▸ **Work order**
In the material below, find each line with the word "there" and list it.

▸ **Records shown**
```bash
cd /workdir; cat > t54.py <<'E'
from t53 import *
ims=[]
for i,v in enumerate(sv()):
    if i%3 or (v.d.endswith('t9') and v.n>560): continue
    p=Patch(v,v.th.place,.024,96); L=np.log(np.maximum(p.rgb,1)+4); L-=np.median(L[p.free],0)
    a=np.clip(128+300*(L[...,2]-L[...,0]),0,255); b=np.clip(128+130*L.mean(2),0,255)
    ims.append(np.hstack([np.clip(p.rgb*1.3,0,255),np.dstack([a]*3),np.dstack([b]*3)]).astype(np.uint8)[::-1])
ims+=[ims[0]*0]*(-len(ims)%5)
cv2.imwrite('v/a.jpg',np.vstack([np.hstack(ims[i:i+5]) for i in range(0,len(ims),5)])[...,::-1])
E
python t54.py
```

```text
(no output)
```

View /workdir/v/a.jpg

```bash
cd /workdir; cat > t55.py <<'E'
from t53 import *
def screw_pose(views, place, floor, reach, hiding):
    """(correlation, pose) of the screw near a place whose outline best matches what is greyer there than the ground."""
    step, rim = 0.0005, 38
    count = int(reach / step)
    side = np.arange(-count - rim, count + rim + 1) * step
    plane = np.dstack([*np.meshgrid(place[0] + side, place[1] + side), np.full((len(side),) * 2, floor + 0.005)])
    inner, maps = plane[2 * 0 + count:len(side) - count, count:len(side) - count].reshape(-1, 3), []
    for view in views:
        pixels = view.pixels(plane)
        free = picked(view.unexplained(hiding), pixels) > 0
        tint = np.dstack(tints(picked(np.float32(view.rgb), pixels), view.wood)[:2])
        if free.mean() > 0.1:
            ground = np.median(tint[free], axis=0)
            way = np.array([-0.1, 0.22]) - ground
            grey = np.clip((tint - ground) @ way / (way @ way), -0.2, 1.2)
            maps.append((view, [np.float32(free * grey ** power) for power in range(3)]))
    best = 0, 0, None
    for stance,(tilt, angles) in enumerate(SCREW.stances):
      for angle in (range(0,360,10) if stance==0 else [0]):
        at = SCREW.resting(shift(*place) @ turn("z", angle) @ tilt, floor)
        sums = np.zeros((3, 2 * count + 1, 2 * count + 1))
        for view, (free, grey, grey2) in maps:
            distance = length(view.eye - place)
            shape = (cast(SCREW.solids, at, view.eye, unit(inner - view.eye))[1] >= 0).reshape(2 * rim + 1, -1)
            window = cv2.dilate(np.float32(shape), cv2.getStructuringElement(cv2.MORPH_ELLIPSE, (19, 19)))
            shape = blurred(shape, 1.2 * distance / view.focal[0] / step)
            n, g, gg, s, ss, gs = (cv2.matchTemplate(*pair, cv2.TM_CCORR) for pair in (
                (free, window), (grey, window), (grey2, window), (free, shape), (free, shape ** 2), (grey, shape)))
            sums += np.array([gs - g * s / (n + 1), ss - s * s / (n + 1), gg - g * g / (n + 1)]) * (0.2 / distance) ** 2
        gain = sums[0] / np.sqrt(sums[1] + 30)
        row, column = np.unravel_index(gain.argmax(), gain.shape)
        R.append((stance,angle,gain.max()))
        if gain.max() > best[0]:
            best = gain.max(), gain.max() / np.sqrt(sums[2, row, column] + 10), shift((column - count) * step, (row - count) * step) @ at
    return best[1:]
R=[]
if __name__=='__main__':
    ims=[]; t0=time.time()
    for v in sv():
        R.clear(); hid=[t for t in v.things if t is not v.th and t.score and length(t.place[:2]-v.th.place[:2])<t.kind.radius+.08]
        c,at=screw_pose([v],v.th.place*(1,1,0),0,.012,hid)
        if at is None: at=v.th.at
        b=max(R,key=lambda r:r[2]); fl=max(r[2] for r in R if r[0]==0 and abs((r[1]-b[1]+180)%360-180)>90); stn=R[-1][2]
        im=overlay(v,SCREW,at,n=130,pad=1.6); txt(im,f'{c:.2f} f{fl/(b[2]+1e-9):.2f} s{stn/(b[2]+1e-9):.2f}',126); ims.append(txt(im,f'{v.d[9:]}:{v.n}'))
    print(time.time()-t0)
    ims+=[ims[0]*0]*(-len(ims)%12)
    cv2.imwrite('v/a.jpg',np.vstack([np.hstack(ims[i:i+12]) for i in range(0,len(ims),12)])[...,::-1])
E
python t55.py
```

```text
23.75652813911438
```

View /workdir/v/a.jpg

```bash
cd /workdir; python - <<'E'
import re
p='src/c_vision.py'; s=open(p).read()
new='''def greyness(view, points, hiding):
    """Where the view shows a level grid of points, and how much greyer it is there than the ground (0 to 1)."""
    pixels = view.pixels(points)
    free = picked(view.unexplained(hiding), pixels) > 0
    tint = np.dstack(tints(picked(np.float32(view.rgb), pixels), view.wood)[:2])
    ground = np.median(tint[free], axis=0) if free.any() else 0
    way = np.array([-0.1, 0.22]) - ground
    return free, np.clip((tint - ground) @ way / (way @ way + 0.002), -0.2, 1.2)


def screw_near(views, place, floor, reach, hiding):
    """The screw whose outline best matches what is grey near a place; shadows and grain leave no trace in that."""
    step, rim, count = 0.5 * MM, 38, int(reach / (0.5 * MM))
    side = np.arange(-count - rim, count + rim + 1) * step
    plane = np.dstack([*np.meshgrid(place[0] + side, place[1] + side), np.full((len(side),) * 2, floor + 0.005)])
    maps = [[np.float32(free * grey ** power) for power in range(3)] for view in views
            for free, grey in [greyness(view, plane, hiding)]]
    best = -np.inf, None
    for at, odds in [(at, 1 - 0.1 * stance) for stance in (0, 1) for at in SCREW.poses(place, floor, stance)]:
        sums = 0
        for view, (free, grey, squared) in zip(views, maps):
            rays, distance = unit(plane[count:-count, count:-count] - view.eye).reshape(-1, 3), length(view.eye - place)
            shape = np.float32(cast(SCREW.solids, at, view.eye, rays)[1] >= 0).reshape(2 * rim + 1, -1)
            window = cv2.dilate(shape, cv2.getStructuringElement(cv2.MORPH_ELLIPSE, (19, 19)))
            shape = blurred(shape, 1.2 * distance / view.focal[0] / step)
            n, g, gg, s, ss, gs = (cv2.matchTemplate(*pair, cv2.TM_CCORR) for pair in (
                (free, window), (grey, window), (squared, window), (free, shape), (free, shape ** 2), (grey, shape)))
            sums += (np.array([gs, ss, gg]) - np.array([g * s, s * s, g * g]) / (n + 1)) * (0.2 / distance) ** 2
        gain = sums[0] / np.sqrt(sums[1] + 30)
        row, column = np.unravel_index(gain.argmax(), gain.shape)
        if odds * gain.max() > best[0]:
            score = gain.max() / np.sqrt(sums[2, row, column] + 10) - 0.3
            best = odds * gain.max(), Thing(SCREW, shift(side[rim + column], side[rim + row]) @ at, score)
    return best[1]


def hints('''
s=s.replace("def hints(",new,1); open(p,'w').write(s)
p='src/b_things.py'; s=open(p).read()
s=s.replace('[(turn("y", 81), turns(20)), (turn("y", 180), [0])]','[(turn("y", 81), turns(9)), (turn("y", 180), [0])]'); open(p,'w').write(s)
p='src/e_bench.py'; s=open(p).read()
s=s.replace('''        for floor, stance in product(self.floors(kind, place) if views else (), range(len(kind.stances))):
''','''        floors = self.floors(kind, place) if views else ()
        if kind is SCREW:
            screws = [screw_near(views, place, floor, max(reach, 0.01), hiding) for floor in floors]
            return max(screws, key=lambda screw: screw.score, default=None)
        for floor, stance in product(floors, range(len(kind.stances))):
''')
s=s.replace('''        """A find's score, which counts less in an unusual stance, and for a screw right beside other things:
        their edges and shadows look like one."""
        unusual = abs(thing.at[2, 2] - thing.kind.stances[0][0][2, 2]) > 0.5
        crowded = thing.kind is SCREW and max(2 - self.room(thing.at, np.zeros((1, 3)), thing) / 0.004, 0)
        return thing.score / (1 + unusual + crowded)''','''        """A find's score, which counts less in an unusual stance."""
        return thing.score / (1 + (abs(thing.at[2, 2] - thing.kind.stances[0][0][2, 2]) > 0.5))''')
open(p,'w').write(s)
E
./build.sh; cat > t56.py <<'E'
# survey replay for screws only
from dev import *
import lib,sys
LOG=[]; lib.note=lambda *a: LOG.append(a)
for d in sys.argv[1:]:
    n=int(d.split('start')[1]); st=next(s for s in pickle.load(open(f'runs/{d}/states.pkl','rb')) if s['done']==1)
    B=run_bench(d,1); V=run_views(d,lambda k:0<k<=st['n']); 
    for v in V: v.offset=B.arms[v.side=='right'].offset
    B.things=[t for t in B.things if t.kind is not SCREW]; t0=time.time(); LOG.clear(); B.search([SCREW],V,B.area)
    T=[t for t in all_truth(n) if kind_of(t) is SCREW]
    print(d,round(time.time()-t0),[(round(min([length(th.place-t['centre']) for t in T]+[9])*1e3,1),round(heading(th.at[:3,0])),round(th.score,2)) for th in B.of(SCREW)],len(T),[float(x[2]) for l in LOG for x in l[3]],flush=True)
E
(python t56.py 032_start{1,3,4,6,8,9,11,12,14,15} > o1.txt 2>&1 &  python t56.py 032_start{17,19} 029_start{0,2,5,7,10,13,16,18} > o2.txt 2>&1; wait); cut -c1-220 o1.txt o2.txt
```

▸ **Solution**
    """(correlation, pose) of the screw near a place whose outline best matches what is greyer there than the ground."""
    """Where the view shows a level grid of points, and how much greyer it is there than the ground (0 to 1)."""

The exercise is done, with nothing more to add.